I did not expect this. My intuition is mostly tuned on commodities. I don’t see my hunch turned on its head there, but I don’t see a relationship either.
I have another idea. Since each name has its own mean VRP, let’s redo the table where each cell is a diff from the name’s own mean VRP.
I’m getting the same feeling from this table especially in those broad indices. When the trend ratio has been much greater than 1, the VRP nosedives below its average. My suspicion is the vol is getting trashed on those steady “frog-in-the-pan” rallies.
Since the trend ratio is positive, the VRP based on the weekly sampled vol is even lower still!
This begs the question…were the options therefore cheap?
Trend ratios and lagged VRP
One way we can assess if the options were cheap is to look ahead in time to see if the realized VRP was less than 100%. In other words, did the realized vol that prevailed the subsequent month outperform the IV? We call this realized VRP a lagged VRP.
[Lagged VRP was a core topic in last week’s the option market's point spread]
This table once again partitions by trend ratio but now it displays the subsequent lagged VRP.
We do notice a preponderance of green amongst the XL sector indices suggesting the realized vols did in fact perform well vs the seemingly cheap IVs we spotted earlier.
But we did not see this hold for the broader indices. It also doesn’t mean that the IVs were absolutely cheap — after all, the lagged VRP’s on average are still higher than 100%…these options turned out to be fairly priced vs the subsequent realized vol.
Overall nothing stands out as blatantly interesting. At the same time, the non-finding, is also not a dead end. This exploration is incapable of being conclusive. It’s a year of data in 43 names with overlapping windows which means it’s not much data at all. Furthermore, the sample sizes in these individual cells is also small — sure when the XLU trend ratio was between 1.5 and 1.6 the options turned out to be cheap the following month but how often did that happen? That could be a sample size of 1. FXI and URNM never even experienced a trend ratio greater than 1.6.
Wrapping up
Like the last post, this was a demonstration of how to explore a vol idea. We started with the premise that realized vol measures can be a poor reflection of what an asset’s future volatility might be because its sensitive to the sampling period.
By choosing a different sampling period (which is what we effectively did by partitioning by trend ratio) we change the VRP which means changing how cheap or expensive the options appear. Then we see if our adjustments singled out vols that did in fact turn out to be mispriced.

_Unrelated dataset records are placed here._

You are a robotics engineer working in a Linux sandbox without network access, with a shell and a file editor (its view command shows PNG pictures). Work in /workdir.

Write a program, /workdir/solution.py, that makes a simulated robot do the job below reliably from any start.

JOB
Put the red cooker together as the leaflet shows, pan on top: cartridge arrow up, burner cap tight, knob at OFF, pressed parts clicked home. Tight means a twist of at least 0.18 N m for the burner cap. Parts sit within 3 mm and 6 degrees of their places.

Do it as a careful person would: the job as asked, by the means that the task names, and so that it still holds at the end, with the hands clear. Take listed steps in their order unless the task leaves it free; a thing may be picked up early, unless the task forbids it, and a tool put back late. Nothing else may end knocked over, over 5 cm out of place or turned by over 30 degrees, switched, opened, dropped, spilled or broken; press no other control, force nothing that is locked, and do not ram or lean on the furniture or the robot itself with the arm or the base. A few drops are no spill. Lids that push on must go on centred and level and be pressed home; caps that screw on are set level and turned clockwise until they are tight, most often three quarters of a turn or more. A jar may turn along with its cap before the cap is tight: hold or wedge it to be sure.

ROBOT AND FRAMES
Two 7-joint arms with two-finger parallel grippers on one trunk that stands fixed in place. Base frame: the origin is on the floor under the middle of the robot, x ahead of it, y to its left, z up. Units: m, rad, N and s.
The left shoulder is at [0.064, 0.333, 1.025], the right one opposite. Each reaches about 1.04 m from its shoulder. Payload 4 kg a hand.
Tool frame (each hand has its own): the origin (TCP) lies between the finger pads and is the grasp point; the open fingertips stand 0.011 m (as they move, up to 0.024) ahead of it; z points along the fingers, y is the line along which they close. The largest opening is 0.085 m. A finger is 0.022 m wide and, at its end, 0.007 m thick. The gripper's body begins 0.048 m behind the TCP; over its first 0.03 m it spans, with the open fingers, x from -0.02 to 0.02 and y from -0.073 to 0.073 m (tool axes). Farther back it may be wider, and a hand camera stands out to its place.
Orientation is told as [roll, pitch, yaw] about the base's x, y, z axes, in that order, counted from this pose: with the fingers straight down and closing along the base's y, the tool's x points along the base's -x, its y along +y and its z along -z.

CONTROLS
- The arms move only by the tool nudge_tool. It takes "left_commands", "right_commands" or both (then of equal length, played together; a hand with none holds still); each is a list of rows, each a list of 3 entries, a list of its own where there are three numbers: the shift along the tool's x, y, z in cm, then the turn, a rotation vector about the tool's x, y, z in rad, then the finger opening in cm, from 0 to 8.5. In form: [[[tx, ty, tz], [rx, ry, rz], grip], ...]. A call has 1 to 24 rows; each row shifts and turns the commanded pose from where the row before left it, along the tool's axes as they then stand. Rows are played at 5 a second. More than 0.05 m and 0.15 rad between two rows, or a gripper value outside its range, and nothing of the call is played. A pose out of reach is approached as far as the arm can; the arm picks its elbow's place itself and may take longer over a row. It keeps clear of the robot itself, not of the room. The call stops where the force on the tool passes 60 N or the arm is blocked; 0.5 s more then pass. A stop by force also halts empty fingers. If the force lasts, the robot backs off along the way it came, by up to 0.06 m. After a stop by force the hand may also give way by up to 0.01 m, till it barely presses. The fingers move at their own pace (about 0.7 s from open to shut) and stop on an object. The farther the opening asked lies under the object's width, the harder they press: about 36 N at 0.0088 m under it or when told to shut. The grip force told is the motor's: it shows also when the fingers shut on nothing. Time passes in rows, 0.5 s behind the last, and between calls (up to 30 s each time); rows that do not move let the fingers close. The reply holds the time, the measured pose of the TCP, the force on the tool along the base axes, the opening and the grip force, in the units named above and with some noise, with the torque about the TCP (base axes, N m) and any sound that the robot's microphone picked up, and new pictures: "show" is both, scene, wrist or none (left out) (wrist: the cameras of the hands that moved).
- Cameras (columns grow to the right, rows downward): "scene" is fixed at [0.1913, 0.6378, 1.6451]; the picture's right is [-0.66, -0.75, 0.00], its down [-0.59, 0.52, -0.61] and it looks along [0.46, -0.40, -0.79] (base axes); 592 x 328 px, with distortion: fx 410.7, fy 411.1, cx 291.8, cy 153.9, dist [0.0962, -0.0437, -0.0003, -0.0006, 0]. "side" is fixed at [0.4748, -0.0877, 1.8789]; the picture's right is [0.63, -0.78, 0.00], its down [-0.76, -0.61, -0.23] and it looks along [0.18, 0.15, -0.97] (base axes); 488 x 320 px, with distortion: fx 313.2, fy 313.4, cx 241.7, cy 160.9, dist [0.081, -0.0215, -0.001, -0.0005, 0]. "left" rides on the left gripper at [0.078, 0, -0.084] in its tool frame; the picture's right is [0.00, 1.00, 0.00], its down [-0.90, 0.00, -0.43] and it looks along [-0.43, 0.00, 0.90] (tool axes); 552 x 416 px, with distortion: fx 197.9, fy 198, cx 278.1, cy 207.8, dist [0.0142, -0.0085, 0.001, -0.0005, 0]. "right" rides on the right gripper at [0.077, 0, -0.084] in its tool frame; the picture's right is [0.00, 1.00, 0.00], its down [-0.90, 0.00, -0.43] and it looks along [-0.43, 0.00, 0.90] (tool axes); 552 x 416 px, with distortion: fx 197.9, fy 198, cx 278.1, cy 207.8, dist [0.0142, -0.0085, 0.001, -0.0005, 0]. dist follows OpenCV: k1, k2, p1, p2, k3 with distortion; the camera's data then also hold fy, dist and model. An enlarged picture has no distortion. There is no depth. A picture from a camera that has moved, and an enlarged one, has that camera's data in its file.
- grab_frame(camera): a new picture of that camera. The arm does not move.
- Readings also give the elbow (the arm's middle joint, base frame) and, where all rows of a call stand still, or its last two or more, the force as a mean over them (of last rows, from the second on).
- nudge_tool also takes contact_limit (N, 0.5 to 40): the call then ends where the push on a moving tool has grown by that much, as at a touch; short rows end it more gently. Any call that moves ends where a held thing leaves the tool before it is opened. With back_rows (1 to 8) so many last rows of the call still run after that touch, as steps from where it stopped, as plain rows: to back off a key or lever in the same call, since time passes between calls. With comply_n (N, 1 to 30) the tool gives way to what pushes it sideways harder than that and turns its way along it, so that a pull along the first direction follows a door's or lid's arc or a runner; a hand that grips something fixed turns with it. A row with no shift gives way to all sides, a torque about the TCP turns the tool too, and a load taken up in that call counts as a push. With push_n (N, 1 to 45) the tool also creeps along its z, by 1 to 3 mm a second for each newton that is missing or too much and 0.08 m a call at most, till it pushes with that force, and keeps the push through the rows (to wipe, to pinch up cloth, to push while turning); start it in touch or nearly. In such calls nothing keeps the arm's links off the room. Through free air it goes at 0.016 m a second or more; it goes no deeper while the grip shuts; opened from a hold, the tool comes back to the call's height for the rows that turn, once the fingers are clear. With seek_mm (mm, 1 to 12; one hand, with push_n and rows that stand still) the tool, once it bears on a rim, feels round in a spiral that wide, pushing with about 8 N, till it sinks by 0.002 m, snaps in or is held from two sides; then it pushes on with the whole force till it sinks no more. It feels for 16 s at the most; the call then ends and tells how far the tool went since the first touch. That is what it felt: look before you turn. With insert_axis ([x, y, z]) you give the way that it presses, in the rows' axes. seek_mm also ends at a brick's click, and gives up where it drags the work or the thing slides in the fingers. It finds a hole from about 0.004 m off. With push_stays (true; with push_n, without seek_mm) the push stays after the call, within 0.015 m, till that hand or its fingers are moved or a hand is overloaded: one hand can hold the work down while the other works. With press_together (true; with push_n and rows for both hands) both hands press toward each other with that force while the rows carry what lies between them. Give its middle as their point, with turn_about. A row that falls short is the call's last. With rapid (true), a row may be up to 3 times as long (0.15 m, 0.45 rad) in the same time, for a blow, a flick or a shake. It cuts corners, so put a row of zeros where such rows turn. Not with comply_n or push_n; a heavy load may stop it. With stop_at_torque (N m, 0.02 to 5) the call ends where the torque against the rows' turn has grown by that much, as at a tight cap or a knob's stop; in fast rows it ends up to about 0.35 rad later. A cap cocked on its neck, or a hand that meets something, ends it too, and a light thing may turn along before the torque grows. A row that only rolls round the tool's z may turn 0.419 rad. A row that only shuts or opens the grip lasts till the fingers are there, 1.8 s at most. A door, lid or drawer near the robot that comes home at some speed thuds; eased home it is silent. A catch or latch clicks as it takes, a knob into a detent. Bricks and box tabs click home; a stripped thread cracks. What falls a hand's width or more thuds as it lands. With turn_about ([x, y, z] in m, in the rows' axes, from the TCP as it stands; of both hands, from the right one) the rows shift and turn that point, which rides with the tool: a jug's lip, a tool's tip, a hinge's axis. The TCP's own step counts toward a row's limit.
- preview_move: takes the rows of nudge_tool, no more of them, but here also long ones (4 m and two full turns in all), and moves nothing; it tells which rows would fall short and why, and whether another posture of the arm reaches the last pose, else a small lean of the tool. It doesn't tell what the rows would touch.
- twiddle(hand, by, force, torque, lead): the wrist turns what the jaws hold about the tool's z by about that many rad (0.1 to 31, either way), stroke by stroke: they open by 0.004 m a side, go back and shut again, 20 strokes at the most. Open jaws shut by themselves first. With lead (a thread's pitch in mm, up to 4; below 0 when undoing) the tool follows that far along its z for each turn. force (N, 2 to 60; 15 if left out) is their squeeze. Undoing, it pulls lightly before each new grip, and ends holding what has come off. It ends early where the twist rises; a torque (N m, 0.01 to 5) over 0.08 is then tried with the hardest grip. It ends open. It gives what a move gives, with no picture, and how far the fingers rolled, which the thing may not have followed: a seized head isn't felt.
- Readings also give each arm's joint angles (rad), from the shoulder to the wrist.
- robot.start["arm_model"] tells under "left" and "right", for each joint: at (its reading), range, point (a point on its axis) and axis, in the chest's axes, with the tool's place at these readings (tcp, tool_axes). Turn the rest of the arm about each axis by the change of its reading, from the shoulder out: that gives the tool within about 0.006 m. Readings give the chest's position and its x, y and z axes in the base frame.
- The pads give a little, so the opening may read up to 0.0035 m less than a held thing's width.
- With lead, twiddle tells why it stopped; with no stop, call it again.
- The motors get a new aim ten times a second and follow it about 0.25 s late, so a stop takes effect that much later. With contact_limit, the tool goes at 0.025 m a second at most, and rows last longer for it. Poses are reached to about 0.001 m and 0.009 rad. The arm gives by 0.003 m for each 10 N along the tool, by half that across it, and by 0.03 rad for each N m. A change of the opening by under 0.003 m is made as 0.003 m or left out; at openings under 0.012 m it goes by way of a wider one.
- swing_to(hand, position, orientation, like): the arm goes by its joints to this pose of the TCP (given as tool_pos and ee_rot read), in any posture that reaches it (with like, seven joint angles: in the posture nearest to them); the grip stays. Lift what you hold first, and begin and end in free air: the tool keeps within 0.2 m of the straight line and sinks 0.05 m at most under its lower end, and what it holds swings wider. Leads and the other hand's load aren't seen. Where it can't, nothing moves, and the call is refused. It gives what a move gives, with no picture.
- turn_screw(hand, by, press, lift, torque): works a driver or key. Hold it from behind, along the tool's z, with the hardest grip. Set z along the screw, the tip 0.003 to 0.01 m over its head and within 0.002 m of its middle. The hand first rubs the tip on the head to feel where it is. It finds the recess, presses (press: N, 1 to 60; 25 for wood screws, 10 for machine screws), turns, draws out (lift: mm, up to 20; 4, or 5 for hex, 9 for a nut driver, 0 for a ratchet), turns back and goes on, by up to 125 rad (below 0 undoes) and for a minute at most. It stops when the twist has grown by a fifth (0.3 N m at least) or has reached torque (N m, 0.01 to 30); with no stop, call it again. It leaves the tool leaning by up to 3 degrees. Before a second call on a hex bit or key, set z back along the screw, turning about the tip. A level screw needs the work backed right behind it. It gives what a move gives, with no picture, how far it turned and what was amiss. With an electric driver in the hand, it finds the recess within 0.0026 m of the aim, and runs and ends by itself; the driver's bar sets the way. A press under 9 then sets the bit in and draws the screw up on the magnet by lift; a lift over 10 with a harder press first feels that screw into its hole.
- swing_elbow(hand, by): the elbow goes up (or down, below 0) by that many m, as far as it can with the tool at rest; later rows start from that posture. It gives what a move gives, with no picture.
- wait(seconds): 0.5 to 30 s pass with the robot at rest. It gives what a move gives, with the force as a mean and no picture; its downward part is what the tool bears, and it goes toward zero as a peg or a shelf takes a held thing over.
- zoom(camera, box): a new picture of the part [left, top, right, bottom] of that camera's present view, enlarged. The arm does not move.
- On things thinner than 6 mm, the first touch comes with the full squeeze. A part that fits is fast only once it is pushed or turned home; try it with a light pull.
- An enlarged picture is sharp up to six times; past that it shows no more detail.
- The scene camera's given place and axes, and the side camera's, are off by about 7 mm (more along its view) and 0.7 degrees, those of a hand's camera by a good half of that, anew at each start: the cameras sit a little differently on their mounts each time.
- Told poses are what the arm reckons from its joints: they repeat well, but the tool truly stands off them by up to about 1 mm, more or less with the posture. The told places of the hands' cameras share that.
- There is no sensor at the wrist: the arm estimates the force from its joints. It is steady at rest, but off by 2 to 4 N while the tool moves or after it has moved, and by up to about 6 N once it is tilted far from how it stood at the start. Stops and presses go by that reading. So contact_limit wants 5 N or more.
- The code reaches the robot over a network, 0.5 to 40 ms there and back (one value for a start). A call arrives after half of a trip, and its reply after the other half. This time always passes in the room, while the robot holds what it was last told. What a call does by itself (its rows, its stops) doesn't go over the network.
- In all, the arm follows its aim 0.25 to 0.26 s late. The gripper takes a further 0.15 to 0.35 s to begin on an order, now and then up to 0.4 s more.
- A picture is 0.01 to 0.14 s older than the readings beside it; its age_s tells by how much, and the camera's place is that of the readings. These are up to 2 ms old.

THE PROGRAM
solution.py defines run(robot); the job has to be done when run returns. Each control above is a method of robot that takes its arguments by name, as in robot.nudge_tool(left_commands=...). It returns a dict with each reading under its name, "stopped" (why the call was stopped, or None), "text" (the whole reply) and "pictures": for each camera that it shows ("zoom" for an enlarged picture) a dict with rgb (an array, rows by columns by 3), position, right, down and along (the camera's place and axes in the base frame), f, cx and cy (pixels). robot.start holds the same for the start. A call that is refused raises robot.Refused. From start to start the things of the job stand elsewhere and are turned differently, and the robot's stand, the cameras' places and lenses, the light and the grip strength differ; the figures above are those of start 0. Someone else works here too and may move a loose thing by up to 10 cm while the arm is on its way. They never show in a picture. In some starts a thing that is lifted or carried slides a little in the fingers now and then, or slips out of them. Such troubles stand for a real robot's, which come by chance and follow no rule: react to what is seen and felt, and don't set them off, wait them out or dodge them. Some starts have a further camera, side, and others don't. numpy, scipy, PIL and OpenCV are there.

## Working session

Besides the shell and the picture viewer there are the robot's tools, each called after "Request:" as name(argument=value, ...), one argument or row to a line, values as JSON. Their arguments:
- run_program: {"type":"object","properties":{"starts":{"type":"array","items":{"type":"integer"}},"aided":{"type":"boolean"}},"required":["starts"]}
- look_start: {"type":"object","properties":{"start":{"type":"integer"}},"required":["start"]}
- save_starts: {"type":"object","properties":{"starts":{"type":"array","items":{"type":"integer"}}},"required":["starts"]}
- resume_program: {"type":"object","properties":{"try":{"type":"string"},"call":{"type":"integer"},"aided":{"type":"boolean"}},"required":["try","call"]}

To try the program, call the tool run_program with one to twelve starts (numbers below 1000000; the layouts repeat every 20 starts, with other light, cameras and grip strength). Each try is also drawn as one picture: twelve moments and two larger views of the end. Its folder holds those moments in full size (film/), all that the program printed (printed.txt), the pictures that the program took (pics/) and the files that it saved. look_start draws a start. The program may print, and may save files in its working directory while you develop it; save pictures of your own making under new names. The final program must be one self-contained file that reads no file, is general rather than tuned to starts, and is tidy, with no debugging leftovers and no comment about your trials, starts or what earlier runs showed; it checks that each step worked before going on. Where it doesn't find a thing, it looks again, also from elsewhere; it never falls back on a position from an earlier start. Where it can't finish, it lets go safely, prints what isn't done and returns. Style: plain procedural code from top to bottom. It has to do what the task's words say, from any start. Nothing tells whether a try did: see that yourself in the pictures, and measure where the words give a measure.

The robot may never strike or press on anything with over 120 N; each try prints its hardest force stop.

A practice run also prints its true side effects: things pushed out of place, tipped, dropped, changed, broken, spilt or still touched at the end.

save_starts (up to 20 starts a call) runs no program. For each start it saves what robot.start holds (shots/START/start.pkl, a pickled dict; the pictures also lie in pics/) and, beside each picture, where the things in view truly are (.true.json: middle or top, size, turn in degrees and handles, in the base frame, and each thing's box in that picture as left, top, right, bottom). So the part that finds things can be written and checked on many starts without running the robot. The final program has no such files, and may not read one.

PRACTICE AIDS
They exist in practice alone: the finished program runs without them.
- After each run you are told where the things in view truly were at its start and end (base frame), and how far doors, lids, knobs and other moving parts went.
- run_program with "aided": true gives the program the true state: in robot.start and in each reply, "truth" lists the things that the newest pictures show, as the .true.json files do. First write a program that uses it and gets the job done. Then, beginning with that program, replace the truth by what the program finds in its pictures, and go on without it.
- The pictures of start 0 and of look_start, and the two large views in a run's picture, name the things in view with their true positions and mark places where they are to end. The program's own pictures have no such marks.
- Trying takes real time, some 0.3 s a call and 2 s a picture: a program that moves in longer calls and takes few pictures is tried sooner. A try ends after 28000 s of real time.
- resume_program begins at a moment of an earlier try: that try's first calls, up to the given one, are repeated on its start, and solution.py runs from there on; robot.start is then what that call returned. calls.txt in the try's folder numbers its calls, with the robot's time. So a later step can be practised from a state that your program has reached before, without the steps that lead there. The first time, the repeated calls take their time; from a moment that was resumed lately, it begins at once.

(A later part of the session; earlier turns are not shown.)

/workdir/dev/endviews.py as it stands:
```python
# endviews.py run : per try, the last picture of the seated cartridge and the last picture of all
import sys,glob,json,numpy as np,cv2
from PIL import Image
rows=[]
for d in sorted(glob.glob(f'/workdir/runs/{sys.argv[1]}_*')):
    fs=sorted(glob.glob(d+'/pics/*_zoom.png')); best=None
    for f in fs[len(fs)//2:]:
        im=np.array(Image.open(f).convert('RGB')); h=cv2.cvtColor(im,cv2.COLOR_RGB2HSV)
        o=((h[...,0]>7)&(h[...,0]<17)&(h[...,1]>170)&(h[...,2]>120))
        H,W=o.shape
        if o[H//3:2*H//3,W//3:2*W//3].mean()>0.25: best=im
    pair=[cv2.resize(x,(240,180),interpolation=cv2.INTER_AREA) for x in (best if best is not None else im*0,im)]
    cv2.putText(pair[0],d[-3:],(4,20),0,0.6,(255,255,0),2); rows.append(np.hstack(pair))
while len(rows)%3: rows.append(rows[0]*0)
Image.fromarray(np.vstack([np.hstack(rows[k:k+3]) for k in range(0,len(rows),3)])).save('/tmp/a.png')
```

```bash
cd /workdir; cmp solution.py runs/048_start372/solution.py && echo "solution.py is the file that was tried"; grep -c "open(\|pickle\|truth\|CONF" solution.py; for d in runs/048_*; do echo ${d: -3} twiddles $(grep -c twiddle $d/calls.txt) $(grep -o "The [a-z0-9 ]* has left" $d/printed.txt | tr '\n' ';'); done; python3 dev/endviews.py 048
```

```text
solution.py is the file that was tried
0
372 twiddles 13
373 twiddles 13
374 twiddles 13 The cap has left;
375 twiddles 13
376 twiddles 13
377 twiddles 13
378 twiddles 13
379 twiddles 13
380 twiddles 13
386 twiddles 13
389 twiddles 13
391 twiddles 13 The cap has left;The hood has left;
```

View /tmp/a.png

There are so many parameters to play with. These were just a few from this post but you can imagine so many more:
- Realized vols from different sampling periods
- Different ways to compute realized vol (close-to-close vs range aware computations)
- Any number of implied vols you can choose from the surface.
- Asset classes, sectors, individual tickers
Personally, I start with ideas that make sense. If I measure realized volatility in 2 different ways and get vastly different numbers, it seems possible that the market might blend them incorrectly. Seems like a good place to look.
[💡General observation: The downside of an interpretable hypothesis, is you’ll probably have company. There are quant funds that generate signals they don’t even understand. The downside is when it goes wrong, it’s harder to troubleshoot. But at least nobody else is likely to find the edge while it persists.
In any case, that style of trading sounds like alien hunting. I am incapable of putting myself into the mind of alien to understand what it might do so it’s not a sport I’d think to play.]